Mais l’industrie du disque pèse encore un bon milliard de dollars sur le marché. Alors d’où vient tout cet argent ?
Et bien, si tu te poses cette même question, tu devrais t’ancrer deux concepts dans le crâne pour toujours, surtout si tu projettes de vivre de ta musique aujourd’hui mais aussi demain :
- LES LICENCES DE DROITS MUSICAUX
- L’ÉDITION MUSICALE
Ça ne semble pas compliqué, nan ? Attends un peu.
Les licences et l’édition musicales sont deux pans complexes de l’industrie musicale composés d’un tas d’obstacles.
Tu dois d’ailleurs te demander ce que ces deux gros mots veulent dire…
Donc voici tout ce que tu dois savoir sur l’édition musicale et les licences – à ce jour, les deux concepts les plus importants pour les artistes qui vivent de leur musique.
Qu’est-ce que l’édition musicale ?
L’édition musicale c’est toute la gestion des activités d’exploitation des droits musicaux lorsqu’ils sont utilisés de manière commerciale.
Un éditeur est chargé de collecter les redevances, gérer l’utilisation publique de la musique faite par les artistes qu’il représente et trouver des opportunités de licences.
Certains artistes s’occupent de leur propre édition.
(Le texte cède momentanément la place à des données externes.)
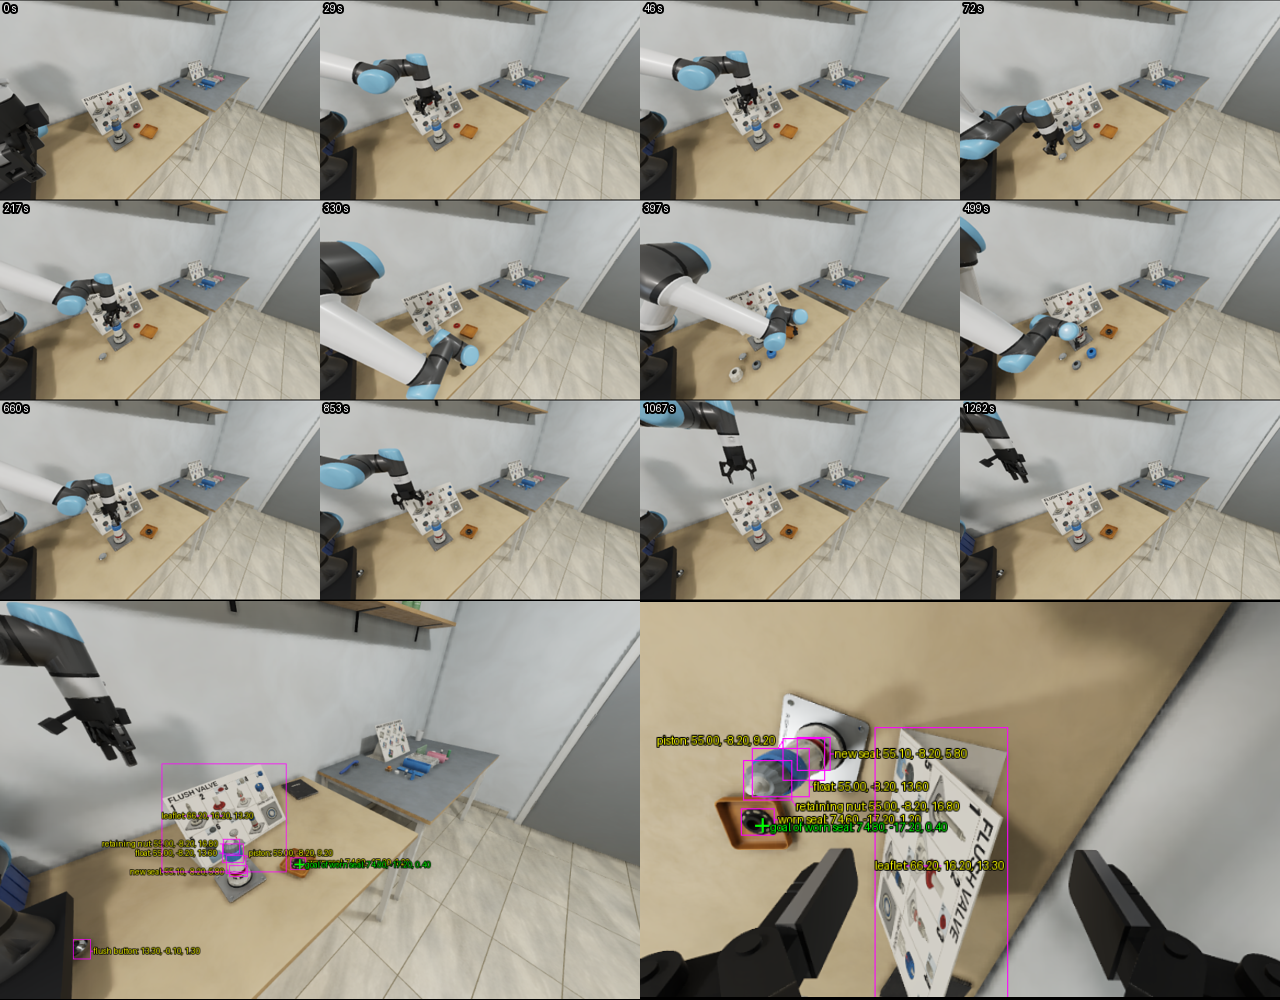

C’est faisable dans une certaine mesure, mais c’est vraiment un job à plein temps si tu veux le faire correctement.
Les compagnies d’édition possèdent des ressources considérables pour faire en sorte que les artistes soient payés pour leur musique, des ressources que les musiciens indépendants ne peuvent pas vraiment se permettre.
- L’avantage de faire l’édition de sa musique soi-même, c’est que tu gardes 100% des revenus générés par ta musique à travers les royalties, les placements et les synchros.
- L’inconvénient c’est que les artistes ne possèdent pas le même réseau ou les mêmes ressources qu’une maison d’édition, ce qui représente une charge de travail difficile à gérer.
“Je n’ai pas signé de contrat d’édition (pour le moment). J’aime pouvoir décider où notre musique sera jouée et avoir un contrôle total dessus.”
– Jasamine White-Gluz du groupe No Joy
Les artistes qui ne peuvent assumer leur propre édition signent en général un contrat d’édition avec un éditeur. Les termes du contrat déterminent le pourcentage de commissions que prend l’éditeur en échange de ses services.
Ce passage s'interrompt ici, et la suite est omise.